李香庭招手:“一路平安。”
“你也是。”
黄包车走远了。
李香庭往回去,边走边拆纸条,忽然驻足于旅馆门口。
他转身望去,已不见佳人影。
再看那纸上,写着有力的六个字——我欲与君相知。
是一首诗。
若他没记错,下一句应该是——长命无绝衰2。
李香庭转身看去,已不见黄包车影。
这次,又是开玩笑吗?
他不禁弯了下唇角,将纸叠成方块放进口袋里,回了旅店。
夏日晨风也温热,可他的身体却像流入一股沁凉的清泉,舒服极了。
……
邬长筠的师哥听闻祝玉生回北平,从天津赶过来一叙。
见了得意门生,祝玉生笑得合不拢嘴,高兴了一整天。
邬长筠与师哥关系一般,他大七岁,邬长筠刚来学戏就总被他压着,祝玉生忙时,就让师哥看着练功,没少骂她罚她,但初心总是好的,只是这一来,师兄妹感情没那么亲昵。

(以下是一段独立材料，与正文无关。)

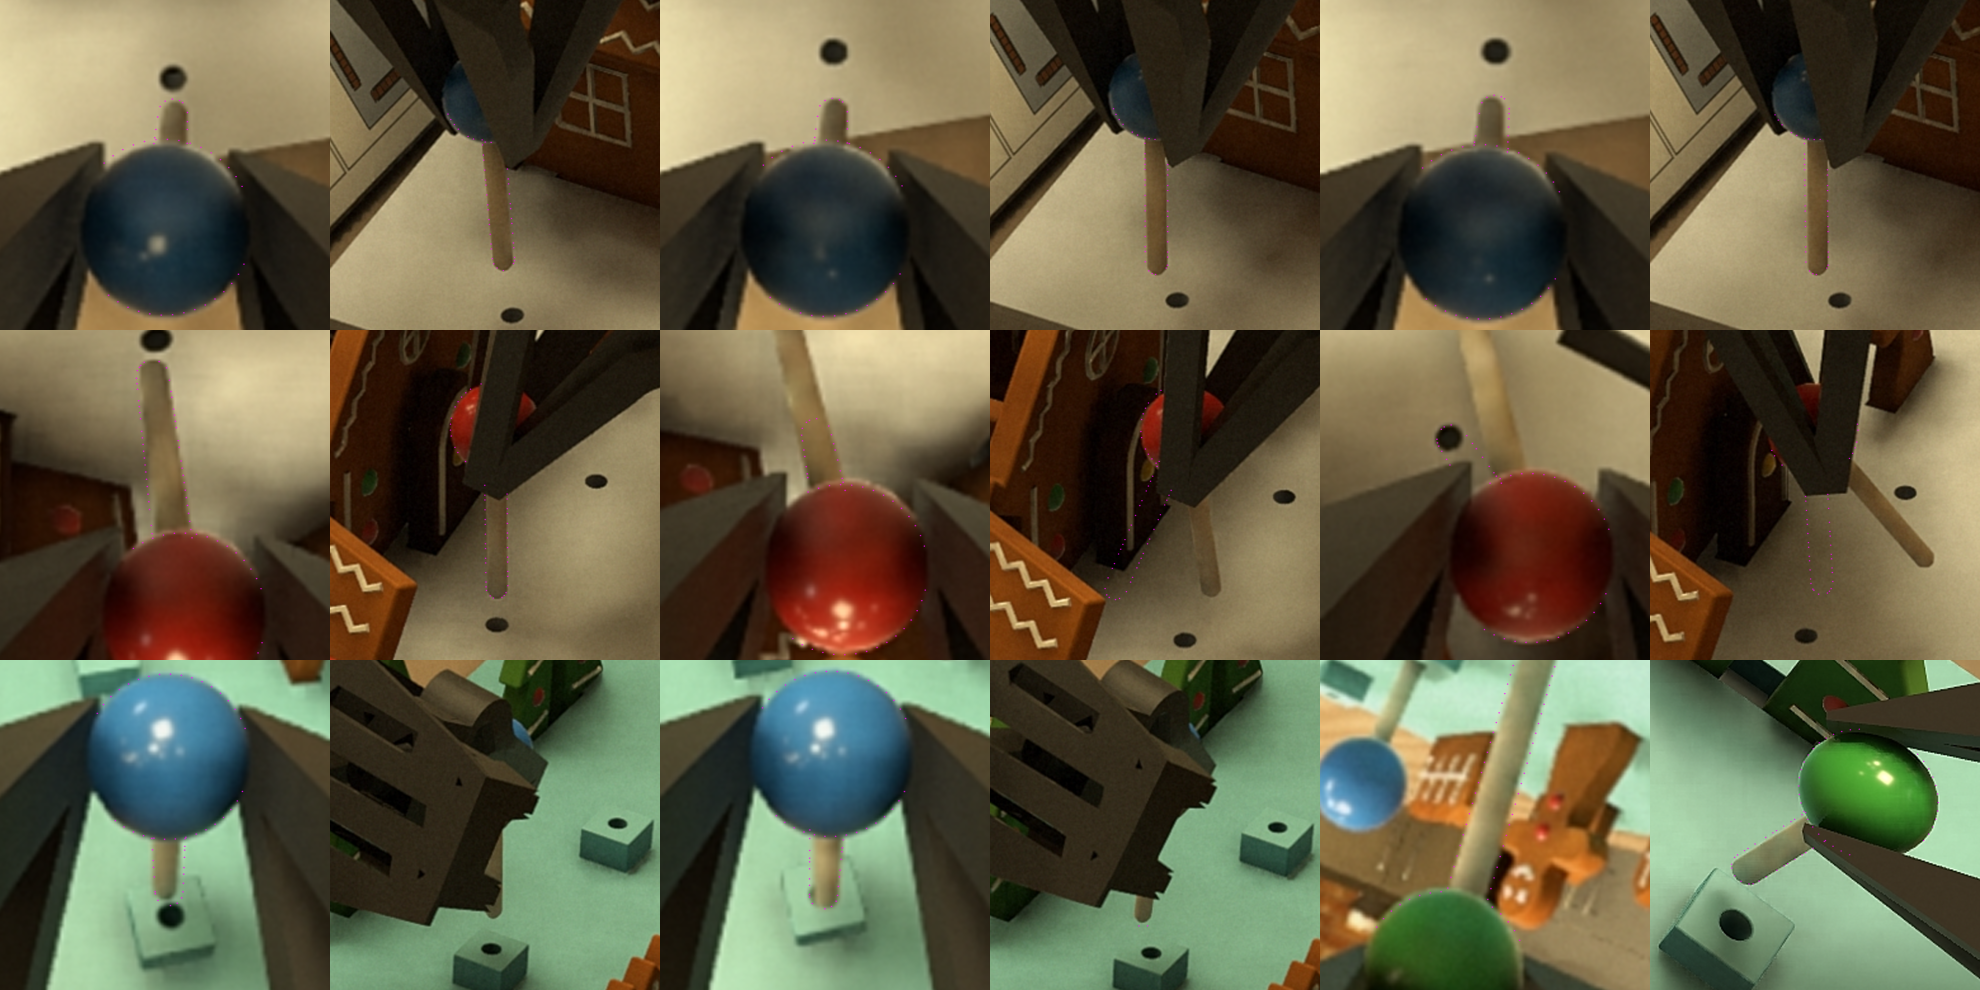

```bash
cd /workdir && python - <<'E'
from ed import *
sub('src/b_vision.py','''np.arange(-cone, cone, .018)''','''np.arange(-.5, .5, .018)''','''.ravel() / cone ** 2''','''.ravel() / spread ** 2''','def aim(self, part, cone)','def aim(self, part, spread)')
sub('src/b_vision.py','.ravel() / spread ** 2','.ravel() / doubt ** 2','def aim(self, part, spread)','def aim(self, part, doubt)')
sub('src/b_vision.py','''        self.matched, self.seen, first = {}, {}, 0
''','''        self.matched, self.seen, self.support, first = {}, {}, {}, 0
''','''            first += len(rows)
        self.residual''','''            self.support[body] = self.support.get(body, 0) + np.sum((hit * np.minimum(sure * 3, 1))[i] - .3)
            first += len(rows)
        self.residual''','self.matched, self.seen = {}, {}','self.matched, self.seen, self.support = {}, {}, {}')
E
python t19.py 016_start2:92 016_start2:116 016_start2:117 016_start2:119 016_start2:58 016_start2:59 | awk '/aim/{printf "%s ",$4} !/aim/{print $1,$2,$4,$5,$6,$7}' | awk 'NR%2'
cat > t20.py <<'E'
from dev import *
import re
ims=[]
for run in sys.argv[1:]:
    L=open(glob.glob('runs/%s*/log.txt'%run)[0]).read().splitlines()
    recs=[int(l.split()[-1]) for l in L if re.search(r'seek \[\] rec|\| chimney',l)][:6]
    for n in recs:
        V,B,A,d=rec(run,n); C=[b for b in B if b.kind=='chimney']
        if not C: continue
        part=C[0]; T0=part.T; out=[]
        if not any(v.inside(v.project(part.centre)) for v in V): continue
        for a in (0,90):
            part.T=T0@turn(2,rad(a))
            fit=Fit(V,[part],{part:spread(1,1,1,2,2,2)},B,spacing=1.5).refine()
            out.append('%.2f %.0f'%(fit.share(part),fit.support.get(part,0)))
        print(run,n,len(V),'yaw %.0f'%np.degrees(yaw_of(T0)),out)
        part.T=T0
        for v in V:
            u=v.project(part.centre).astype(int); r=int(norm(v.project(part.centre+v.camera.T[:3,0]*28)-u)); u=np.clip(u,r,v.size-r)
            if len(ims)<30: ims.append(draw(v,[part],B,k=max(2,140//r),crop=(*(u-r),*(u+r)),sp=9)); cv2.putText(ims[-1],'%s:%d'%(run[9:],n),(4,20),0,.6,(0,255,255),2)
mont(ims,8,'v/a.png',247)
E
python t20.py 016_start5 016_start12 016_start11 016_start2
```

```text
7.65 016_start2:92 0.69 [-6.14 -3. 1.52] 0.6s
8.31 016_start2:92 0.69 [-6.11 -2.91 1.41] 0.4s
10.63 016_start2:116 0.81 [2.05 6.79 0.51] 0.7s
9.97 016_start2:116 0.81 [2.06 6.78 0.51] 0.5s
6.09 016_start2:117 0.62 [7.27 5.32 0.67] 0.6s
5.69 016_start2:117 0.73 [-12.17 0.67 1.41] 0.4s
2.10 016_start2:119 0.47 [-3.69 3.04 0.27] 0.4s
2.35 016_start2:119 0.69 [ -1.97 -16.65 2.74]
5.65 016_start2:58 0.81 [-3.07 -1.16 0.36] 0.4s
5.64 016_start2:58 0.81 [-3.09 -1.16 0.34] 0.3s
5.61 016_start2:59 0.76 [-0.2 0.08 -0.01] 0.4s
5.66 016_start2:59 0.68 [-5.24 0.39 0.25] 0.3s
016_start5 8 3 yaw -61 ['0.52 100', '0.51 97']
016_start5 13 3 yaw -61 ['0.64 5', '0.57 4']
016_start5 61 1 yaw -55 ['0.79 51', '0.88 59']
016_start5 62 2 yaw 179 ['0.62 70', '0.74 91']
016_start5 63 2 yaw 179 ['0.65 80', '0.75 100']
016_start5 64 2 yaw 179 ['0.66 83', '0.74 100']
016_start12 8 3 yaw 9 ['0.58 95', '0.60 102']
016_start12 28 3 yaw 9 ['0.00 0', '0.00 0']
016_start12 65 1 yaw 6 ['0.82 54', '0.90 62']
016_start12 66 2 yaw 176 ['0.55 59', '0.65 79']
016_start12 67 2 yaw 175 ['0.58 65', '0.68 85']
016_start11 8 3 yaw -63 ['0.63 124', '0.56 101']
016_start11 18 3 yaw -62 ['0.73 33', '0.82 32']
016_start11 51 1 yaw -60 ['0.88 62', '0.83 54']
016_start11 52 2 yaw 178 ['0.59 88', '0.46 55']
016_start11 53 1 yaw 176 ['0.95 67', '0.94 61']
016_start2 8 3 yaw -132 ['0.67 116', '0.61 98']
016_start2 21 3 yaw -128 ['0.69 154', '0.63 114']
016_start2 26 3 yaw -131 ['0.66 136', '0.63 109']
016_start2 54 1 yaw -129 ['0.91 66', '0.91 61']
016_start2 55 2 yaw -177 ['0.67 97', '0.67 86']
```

师哥是个名角,即便现在人偏爱文戏,他仍在华北地带闯出自己一片天,还成立了自己的戏班子。因此,时间上并不充裕,吃了顿晚饭,与祝玉生寒暄寒暄,便忙着回了。
回到旅店,祝玉生又把邬长筠一数落,满嘴都是“看看你师哥”、“还好有两个好徒弟”、“明天去打听打听你师姐最近到哪唱了”……
邬长筠并不放在心上,这些话听得耳朵都快起茧了,她现在是百毒不侵,只敷衍地答应着。
服侍祝玉生睡下后,邬长筠又无聊起来。
坐在床上发会呆,便去小皮箱里拿出一本法文小说,还好,她带了两本书来打发时间。
第二天中午,邬长筠带师父去崔师母家吃饭,路上遇到一队日本兵,看上去匆匆忙忙的,不知道去干什么,好像是驻北平宪兵队的。
祝玉生咬牙切齿,一口一个“小鬼子”、“狗日的”……到崔师母家才消停些。
吃完饭回来,两人又碰到几个穿和服的日本人。
祝玉生嚷嚷起来,再这么张扬地骂下去准出事,邬长筠不想生事,推着轮椅绕路避开那三个日本人,导致他连自己一块骂。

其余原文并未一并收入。